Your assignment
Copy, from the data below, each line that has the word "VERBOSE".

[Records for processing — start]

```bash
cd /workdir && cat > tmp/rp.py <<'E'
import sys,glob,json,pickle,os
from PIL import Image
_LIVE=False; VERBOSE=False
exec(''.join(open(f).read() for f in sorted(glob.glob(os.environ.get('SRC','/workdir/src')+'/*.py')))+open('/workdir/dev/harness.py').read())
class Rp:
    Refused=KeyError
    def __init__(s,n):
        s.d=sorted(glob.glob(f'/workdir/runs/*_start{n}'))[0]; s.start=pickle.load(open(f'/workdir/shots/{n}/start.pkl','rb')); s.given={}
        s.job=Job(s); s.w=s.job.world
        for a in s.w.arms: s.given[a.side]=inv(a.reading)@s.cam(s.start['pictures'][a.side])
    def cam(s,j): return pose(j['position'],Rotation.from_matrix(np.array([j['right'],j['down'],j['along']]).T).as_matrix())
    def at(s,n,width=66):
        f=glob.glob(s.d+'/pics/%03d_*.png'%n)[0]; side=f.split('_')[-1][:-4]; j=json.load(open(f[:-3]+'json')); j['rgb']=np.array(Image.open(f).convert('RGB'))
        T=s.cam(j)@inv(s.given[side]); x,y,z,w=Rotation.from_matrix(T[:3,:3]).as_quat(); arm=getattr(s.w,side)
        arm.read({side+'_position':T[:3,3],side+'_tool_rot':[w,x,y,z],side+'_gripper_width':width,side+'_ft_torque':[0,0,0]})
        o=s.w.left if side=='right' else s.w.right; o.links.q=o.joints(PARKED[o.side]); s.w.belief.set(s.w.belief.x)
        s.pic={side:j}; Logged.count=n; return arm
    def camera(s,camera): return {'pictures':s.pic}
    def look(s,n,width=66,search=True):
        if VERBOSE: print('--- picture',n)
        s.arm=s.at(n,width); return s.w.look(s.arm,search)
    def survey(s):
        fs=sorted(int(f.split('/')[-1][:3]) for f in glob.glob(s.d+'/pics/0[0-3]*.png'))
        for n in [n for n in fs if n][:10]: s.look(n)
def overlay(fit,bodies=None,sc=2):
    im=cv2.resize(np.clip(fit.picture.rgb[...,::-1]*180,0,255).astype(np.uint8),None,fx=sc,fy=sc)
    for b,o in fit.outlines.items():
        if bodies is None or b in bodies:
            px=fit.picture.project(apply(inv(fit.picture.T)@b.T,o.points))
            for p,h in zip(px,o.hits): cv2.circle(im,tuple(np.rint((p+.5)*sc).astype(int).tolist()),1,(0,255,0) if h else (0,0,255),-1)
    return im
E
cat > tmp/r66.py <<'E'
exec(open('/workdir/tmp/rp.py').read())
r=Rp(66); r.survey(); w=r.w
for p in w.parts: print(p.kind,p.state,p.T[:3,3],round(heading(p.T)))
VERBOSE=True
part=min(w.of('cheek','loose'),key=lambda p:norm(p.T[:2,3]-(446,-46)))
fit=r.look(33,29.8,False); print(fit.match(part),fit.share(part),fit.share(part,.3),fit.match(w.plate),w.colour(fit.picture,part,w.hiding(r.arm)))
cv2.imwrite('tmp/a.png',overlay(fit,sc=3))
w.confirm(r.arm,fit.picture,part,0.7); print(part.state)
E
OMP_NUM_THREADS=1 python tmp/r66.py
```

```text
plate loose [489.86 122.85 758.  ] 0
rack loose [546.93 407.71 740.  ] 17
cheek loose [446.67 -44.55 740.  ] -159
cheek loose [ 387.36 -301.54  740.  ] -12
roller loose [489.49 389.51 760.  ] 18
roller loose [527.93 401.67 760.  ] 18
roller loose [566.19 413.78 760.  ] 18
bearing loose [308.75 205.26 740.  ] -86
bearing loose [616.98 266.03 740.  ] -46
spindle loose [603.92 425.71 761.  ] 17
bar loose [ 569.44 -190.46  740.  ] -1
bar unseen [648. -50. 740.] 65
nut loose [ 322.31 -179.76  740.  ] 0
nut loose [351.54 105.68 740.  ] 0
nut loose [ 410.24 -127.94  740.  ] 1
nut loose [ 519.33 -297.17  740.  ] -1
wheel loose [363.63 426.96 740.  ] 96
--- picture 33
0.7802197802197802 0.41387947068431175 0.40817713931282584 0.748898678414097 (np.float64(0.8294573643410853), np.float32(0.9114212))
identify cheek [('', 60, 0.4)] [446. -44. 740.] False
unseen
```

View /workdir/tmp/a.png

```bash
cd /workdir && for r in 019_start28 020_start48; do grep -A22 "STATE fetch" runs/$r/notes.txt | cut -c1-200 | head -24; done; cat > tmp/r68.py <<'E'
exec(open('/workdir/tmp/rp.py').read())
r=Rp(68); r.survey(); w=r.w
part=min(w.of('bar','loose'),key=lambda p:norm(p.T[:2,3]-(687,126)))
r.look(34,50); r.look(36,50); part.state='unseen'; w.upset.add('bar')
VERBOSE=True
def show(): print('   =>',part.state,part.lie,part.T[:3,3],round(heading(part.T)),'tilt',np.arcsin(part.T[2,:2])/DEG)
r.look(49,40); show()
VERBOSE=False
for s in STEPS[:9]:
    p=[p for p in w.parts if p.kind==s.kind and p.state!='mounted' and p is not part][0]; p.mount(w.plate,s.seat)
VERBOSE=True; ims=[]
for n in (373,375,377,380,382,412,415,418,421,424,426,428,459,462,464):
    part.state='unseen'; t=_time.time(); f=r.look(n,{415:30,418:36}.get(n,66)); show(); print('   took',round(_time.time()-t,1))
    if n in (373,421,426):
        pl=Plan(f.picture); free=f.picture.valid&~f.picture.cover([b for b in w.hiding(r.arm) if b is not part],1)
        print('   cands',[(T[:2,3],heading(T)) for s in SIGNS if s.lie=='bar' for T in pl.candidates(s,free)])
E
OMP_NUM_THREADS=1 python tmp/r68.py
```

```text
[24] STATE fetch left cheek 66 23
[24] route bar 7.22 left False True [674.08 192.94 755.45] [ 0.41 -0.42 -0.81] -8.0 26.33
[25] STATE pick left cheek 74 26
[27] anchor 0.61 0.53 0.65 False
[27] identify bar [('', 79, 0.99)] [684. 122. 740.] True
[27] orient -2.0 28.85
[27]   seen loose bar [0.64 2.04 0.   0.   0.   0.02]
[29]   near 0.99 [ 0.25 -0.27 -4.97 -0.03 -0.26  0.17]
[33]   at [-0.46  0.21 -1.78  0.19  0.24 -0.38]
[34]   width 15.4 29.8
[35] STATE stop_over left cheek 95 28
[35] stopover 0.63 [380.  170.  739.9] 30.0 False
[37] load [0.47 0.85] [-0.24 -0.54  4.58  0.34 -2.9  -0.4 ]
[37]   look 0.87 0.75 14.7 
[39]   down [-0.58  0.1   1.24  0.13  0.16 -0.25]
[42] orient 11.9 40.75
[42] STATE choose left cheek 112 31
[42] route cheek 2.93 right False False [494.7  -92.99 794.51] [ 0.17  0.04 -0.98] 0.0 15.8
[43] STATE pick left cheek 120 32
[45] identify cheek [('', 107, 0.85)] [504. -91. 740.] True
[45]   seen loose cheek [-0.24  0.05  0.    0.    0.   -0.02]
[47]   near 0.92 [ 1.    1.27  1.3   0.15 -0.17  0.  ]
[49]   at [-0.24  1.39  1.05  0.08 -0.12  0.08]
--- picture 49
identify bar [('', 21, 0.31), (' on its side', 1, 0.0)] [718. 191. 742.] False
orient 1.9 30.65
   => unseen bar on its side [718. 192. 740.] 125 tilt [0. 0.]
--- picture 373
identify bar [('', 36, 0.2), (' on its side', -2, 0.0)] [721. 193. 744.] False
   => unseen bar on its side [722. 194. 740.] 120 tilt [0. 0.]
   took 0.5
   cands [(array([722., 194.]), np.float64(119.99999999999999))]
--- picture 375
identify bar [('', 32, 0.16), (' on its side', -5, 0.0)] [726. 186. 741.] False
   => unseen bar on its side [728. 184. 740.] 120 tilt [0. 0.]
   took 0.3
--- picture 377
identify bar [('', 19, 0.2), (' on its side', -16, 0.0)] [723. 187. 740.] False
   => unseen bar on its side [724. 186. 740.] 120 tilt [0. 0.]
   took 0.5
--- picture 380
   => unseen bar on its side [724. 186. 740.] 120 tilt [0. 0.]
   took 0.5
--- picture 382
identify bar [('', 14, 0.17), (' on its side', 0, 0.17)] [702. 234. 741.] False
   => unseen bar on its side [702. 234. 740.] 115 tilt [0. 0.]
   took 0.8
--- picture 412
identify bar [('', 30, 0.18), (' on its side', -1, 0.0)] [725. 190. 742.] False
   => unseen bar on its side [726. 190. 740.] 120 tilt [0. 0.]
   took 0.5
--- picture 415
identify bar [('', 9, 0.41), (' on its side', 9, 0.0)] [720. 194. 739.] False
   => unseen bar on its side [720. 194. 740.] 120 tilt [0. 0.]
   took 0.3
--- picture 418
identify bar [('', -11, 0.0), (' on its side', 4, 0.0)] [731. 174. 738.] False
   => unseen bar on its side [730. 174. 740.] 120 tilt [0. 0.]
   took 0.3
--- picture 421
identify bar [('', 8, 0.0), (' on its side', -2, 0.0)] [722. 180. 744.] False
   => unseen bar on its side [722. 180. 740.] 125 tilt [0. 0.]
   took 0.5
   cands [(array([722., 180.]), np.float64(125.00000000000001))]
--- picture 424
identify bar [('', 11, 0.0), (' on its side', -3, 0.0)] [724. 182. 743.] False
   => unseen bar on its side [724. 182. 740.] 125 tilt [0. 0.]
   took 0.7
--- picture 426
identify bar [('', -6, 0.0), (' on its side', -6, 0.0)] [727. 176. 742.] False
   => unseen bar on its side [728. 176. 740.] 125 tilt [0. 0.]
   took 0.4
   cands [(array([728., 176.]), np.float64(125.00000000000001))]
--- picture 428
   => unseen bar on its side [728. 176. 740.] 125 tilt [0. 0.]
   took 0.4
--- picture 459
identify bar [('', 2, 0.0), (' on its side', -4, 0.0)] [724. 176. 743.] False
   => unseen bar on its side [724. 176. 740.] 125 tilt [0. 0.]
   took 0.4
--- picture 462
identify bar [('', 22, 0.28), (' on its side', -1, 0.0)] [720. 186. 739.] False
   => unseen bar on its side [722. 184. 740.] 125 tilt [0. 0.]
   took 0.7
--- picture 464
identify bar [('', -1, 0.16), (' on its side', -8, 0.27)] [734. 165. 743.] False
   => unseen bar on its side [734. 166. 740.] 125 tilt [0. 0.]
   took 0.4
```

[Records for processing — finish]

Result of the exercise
_LIVE=False; VERBOSE=False
        if VERBOSE: print('--- picture',n)
VERBOSE=True
VERBOSE=True
VERBOSE=False
VERBOSE=True; ims=[]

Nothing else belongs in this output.